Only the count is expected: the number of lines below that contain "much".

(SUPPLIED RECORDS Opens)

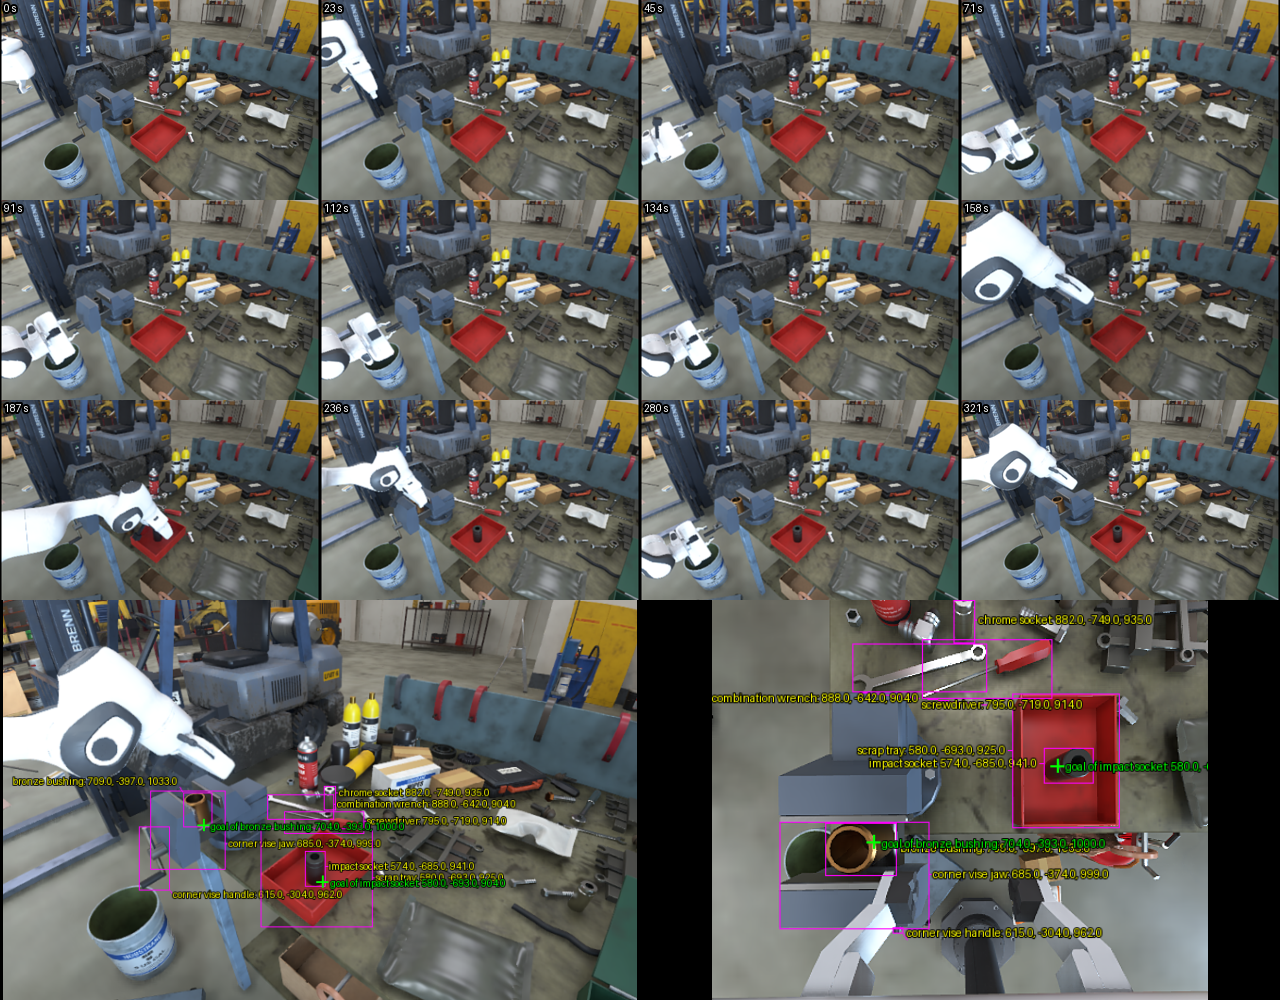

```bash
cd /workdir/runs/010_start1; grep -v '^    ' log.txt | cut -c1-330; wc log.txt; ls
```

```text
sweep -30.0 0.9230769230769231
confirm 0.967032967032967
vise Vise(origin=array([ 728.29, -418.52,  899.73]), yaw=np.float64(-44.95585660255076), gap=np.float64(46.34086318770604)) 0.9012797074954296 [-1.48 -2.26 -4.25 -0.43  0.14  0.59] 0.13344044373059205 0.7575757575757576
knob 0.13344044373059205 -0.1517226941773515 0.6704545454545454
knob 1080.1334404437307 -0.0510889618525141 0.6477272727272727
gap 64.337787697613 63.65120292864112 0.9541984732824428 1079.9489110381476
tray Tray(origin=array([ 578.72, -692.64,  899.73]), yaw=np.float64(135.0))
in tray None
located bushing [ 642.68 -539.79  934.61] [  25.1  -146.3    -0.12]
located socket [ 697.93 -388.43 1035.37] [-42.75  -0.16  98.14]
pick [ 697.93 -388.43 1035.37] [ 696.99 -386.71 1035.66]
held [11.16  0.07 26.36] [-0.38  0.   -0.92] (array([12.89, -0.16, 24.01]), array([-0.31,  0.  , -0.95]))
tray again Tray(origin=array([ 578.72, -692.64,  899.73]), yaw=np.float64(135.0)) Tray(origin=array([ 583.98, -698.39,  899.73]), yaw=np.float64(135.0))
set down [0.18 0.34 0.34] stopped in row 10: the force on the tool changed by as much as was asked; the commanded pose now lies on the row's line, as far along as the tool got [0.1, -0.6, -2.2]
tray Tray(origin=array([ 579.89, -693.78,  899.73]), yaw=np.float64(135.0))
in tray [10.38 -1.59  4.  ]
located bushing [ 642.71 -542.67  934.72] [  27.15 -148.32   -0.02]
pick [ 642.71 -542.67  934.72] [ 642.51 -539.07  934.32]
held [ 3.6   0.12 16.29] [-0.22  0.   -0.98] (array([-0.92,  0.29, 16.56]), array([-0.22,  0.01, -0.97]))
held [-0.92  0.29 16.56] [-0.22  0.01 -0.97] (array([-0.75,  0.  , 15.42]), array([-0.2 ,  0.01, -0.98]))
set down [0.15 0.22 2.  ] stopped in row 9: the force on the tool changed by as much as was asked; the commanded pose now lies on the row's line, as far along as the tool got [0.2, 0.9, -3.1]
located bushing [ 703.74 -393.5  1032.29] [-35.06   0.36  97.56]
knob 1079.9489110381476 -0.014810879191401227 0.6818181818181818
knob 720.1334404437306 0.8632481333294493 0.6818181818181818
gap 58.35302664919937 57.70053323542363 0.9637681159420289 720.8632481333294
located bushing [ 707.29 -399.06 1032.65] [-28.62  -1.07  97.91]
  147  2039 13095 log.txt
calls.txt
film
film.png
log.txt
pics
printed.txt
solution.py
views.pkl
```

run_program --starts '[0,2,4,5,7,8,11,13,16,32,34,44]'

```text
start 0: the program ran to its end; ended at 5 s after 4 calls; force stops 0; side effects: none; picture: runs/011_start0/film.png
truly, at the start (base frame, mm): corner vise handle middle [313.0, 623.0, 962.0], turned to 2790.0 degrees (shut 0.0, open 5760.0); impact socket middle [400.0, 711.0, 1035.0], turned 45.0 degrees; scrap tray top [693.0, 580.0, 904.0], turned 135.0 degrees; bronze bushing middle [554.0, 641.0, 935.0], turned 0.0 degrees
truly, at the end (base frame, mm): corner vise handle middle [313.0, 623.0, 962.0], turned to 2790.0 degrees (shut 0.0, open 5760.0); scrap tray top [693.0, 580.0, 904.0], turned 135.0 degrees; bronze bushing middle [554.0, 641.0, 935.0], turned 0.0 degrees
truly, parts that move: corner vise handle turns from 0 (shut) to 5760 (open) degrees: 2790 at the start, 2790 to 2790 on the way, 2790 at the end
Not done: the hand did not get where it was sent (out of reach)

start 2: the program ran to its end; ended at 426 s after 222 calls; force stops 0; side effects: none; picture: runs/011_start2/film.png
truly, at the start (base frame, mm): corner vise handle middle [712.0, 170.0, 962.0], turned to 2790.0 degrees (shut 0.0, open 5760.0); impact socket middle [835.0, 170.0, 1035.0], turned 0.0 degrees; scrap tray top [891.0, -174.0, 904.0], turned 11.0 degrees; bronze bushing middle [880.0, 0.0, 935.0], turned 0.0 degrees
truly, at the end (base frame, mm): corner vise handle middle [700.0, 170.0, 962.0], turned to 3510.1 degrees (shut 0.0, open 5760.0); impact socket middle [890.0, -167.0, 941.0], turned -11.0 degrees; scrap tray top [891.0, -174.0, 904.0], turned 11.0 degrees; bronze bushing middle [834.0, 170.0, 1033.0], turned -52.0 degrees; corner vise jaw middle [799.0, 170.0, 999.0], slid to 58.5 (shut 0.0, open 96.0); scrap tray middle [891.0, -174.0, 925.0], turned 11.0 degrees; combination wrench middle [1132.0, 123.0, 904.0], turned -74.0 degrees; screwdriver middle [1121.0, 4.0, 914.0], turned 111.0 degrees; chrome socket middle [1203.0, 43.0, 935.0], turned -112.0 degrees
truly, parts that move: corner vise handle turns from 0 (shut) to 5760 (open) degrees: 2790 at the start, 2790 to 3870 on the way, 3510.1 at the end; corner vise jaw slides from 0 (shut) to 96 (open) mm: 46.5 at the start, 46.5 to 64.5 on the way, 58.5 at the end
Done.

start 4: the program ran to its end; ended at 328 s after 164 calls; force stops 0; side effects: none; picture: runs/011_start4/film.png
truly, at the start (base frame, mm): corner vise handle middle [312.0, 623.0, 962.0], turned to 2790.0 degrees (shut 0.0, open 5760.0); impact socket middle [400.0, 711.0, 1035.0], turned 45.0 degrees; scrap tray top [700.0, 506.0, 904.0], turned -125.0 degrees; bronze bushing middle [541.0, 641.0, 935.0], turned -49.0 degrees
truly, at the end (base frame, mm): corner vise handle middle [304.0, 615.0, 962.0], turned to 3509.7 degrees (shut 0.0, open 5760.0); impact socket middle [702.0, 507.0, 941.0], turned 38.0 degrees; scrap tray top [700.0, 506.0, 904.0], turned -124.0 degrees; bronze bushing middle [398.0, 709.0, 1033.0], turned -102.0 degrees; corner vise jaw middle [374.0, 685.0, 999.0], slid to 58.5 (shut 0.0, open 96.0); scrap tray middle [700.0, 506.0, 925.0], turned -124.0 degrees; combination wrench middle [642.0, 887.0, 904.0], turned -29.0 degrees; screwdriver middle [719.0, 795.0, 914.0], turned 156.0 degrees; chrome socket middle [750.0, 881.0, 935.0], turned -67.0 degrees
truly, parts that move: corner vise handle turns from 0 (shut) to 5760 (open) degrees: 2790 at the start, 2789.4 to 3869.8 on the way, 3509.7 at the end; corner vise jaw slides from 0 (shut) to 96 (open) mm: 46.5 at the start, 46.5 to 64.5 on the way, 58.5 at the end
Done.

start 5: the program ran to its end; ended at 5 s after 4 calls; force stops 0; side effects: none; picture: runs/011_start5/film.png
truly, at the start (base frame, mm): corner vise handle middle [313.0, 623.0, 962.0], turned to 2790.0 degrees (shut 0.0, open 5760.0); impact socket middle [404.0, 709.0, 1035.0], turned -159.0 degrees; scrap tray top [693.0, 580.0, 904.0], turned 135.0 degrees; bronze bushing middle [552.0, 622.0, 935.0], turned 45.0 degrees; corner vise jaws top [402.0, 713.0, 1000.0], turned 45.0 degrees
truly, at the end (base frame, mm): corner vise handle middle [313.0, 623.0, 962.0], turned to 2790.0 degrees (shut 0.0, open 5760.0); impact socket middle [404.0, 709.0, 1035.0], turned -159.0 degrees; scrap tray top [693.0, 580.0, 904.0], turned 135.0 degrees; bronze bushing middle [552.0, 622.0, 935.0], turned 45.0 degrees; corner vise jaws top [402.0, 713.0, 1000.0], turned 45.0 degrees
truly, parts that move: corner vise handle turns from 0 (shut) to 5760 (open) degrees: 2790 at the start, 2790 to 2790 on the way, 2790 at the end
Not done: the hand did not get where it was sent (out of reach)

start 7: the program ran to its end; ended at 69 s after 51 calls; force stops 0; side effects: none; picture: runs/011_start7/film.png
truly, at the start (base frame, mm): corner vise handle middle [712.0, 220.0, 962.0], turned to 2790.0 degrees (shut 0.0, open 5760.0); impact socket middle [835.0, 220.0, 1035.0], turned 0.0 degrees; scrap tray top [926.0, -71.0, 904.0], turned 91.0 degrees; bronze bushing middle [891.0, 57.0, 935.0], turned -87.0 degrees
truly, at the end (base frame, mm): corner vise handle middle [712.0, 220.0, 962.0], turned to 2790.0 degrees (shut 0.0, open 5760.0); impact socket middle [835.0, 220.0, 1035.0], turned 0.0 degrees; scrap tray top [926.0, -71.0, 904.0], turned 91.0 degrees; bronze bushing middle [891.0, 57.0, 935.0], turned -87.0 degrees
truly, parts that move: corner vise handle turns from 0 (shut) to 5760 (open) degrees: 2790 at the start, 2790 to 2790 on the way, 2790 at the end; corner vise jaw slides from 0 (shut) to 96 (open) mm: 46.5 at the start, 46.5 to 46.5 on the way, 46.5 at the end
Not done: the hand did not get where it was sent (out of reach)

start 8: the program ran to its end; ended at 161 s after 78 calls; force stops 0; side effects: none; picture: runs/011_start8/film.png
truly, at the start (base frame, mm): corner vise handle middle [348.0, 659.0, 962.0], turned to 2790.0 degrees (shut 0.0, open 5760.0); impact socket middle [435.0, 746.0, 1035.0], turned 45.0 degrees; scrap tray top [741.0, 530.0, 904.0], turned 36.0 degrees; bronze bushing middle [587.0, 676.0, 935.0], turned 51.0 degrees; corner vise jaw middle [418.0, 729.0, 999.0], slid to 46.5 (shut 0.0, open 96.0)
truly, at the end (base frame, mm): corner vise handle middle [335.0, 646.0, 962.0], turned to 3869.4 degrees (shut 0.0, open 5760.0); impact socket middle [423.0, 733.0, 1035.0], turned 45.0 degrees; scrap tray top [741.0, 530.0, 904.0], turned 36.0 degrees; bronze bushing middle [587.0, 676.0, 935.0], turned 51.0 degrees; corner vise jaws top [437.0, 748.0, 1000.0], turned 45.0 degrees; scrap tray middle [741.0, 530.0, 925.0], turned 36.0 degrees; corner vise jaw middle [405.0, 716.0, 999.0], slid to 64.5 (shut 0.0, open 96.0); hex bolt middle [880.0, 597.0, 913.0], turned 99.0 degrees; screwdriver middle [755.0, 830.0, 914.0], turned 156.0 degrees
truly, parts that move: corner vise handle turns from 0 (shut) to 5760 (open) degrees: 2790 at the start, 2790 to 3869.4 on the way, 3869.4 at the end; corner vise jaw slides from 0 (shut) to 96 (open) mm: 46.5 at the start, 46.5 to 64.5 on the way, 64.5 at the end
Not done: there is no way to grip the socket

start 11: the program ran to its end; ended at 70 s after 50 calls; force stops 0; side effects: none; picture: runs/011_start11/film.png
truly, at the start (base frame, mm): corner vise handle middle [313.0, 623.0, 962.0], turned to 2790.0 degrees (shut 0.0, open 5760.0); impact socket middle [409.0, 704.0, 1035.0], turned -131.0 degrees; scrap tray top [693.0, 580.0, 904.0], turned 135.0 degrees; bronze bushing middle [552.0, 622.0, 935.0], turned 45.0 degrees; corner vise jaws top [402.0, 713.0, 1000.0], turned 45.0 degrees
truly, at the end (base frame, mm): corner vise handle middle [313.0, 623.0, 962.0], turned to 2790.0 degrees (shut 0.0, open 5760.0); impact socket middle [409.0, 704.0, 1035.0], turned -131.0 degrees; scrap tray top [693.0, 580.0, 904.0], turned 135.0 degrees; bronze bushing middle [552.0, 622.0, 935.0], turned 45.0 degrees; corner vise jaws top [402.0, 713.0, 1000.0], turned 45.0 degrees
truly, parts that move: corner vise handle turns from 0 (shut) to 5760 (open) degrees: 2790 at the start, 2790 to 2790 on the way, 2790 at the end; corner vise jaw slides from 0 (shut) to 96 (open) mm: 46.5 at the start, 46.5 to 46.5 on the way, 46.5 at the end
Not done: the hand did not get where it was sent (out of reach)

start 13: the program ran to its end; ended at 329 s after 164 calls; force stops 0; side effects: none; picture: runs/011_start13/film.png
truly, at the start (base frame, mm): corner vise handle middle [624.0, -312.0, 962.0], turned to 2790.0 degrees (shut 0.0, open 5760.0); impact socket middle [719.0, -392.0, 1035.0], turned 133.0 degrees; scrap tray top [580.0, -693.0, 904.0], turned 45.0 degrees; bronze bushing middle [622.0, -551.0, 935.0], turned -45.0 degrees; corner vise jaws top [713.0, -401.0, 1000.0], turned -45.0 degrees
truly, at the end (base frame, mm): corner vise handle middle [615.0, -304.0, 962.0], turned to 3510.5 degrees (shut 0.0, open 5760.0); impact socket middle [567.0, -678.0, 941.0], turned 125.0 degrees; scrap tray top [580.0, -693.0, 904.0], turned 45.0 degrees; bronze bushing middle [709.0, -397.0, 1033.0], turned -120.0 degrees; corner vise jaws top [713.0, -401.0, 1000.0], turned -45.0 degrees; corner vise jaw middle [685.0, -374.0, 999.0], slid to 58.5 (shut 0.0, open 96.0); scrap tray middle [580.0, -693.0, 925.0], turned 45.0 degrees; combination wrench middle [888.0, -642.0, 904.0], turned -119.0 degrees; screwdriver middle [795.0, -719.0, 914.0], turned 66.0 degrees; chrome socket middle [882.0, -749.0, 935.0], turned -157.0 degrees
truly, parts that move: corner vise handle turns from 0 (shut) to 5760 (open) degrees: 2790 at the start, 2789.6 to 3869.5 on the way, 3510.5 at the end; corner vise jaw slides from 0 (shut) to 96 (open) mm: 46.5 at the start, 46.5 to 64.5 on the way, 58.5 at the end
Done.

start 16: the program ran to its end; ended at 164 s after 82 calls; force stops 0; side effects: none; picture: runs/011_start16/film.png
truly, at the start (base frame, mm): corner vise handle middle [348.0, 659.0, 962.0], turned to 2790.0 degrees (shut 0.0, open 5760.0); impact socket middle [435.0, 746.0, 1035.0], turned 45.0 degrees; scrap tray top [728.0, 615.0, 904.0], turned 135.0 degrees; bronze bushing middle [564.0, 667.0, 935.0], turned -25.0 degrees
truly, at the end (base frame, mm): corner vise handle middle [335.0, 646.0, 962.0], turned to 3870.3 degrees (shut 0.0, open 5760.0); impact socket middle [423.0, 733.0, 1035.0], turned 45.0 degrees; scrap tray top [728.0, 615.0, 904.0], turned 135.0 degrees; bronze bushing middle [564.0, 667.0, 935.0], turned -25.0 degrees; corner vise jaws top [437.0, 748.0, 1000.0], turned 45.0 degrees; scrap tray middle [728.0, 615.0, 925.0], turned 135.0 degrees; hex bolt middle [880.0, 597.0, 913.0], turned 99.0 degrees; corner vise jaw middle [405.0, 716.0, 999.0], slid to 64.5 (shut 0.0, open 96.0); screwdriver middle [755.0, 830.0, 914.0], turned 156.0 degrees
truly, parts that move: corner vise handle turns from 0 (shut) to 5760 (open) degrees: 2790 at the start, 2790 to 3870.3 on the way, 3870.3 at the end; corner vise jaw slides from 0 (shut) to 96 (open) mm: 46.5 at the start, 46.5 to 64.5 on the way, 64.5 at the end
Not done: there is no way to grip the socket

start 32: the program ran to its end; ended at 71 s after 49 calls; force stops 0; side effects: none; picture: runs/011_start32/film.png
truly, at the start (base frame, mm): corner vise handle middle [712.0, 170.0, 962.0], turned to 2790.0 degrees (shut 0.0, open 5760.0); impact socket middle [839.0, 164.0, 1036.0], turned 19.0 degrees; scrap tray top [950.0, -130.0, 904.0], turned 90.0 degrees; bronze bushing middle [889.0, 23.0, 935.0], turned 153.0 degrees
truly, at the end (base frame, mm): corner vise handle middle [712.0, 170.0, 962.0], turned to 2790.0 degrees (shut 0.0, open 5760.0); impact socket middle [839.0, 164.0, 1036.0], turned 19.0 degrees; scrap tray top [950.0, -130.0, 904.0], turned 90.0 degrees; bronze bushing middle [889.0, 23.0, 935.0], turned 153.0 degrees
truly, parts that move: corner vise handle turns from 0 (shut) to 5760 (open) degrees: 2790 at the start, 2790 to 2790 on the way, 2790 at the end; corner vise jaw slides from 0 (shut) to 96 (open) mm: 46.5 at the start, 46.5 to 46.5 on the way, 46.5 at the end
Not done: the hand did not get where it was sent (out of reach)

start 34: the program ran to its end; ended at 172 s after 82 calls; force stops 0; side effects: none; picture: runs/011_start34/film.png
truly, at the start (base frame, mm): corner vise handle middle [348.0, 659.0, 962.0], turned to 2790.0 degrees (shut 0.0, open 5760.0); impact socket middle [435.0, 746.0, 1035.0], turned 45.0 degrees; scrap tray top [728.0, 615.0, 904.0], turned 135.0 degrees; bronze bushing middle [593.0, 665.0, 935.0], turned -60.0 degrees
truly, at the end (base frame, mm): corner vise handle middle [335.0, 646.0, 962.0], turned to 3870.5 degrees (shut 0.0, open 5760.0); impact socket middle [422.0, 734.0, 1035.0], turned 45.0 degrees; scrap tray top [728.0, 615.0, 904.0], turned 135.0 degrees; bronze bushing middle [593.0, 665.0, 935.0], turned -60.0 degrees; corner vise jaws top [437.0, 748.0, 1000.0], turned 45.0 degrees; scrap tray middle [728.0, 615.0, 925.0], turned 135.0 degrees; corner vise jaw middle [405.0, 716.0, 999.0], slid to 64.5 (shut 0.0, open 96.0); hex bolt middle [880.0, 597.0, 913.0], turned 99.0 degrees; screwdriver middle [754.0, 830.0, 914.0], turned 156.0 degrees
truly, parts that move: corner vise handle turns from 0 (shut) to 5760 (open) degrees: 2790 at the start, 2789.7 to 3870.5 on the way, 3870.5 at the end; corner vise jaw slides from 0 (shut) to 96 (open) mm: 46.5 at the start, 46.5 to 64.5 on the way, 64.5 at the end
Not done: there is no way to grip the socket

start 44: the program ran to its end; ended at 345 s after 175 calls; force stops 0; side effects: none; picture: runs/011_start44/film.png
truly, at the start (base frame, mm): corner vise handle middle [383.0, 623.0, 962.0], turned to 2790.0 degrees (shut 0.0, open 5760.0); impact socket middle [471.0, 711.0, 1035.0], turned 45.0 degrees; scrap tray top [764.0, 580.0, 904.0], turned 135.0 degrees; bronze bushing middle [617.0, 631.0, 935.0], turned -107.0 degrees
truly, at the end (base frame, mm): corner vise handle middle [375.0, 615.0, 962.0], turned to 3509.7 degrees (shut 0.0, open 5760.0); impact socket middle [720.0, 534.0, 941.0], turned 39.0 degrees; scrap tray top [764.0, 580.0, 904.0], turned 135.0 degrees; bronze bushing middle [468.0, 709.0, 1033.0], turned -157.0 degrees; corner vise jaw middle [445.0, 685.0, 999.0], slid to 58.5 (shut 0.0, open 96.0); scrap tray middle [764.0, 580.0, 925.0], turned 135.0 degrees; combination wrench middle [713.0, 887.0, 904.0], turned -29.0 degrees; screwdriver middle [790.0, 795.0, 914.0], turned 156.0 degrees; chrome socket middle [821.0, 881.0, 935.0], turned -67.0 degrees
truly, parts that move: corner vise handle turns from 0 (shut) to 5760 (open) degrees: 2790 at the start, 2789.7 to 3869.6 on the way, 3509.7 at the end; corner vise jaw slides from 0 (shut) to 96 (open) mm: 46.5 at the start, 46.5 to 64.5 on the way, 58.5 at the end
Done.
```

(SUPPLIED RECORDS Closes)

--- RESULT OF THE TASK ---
2